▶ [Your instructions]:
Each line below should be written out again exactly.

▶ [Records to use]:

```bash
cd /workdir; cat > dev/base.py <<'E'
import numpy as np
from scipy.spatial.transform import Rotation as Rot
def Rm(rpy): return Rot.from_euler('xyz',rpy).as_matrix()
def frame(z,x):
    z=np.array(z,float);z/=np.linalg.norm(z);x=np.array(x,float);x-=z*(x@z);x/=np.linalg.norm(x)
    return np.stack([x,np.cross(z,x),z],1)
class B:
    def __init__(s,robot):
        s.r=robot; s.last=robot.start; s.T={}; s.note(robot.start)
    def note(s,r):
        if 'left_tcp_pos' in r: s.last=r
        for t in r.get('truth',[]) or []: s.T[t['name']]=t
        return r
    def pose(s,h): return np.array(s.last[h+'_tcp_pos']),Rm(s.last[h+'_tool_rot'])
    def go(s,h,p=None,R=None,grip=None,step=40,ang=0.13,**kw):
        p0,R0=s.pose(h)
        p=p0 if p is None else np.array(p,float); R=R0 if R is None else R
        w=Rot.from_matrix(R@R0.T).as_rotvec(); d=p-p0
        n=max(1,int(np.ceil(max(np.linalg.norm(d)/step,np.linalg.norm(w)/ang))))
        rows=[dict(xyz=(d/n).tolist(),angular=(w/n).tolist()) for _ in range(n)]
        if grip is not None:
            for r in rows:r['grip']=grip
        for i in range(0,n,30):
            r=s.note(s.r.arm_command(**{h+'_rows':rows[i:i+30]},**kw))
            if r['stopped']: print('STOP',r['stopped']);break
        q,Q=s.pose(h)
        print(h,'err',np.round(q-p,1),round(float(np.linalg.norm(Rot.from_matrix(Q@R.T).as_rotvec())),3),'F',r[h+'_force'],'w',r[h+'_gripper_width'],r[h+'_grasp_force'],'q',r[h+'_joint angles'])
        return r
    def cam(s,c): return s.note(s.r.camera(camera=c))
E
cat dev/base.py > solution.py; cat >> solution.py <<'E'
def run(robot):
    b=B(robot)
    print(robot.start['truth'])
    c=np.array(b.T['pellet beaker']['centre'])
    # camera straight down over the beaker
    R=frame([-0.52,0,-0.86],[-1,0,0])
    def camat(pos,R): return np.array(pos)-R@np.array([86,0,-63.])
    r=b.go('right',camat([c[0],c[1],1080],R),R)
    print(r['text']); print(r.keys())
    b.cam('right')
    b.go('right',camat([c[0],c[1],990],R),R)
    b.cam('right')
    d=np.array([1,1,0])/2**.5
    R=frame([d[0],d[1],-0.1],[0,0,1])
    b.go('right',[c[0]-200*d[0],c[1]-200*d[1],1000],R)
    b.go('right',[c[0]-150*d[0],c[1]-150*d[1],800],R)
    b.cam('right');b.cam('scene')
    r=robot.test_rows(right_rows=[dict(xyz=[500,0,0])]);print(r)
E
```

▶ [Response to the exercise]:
```bash
cd /workdir; cat > dev/base.py <<'E'
import numpy as np
from scipy.spatial.transform import Rotation as Rot
def Rm(rpy): return Rot.from_euler('xyz',rpy).as_matrix()
def frame(z,x):
    z=np.array(z,float);z/=np.linalg.norm(z);x=np.array(x,float);x-=z*(x@z);x/=np.linalg.norm(x)
    return np.stack([x,np.cross(z,x),z],1)
class B:
    def __init__(s,robot):
        s.r=robot; s.last=robot.start; s.T={}; s.note(robot.start)
    def note(s,r):
        if 'left_tcp_pos' in r: s.last=r
        for t in r.get('truth',[]) or []: s.T[t['name']]=t
        return r
    def pose(s,h): return np.array(s.last[h+'_tcp_pos']),Rm(s.last[h+'_tool_rot'])
    def go(s,h,p=None,R=None,grip=None,step=40,ang=0.13,**kw):
        p0,R0=s.pose(h)
        p=p0 if p is None else np.array(p,float); R=R0 if R is None else R
        w=Rot.from_matrix(R@R0.T).as_rotvec(); d=p-p0
        n=max(1,int(np.ceil(max(np.linalg.norm(d)/step,np.linalg.norm(w)/ang))))
        rows=[dict(xyz=(d/n).tolist(),angular=(w/n).tolist()) for _ in range(n)]
        if grip is not None:
            for r in rows:r['grip']=grip
        for i in range(0,n,30):
            r=s.note(s.r.arm_command(**{h+'_rows':rows[i:i+30]},**kw))
            if r['stopped']: print('STOP',r['stopped']);break
        q,Q=s.pose(h)
        print(h,'err',np.round(q-p,1),round(float(np.linalg.norm(Rot.from_matrix(Q@R.T).as_rotvec())),3),'F',r[h+'_force'],'w',r[h+'_gripper_width'],r[h+'_grasp_force'],'q',r[h+'_joint angles'])
        return r
    def cam(s,c): return s.note(s.r.camera(camera=c))
E
cat dev/base.py > solution.py; cat >> solution.py <<'E'
def run(robot):
    b=B(robot)
    print(robot.start['truth'])
    c=np.array(b.T['pellet beaker']['centre'])
    # camera straight down over the beaker
    R=frame([-0.52,0,-0.86],[-1,0,0])
    def camat(pos,R): return np.array(pos)-R@np.array([86,0,-63.])
    r=b.go('right',camat([c[0],c[1],1080],R),R)
    print(r['text']); print(r.keys())
    b.cam('right')
    b.go('right',camat([c[0],c[1],990],R),R)
    b.cam('right')
    d=np.array([1,1,0])/2**.5
    R=frame([d[0],d[1],-0.1],[0,0,1])
    b.go('right',[c[0]-200*d[0],c[1]-200*d[1],1000],R)
    b.go('right',[c[0]-150*d[0],c[1]-150*d[1],800],R)
    b.cam('right');b.cam('scene')
    r=robot.test_rows(right_rows=[dict(xyz=[500,0,0])]);print(r)
E
```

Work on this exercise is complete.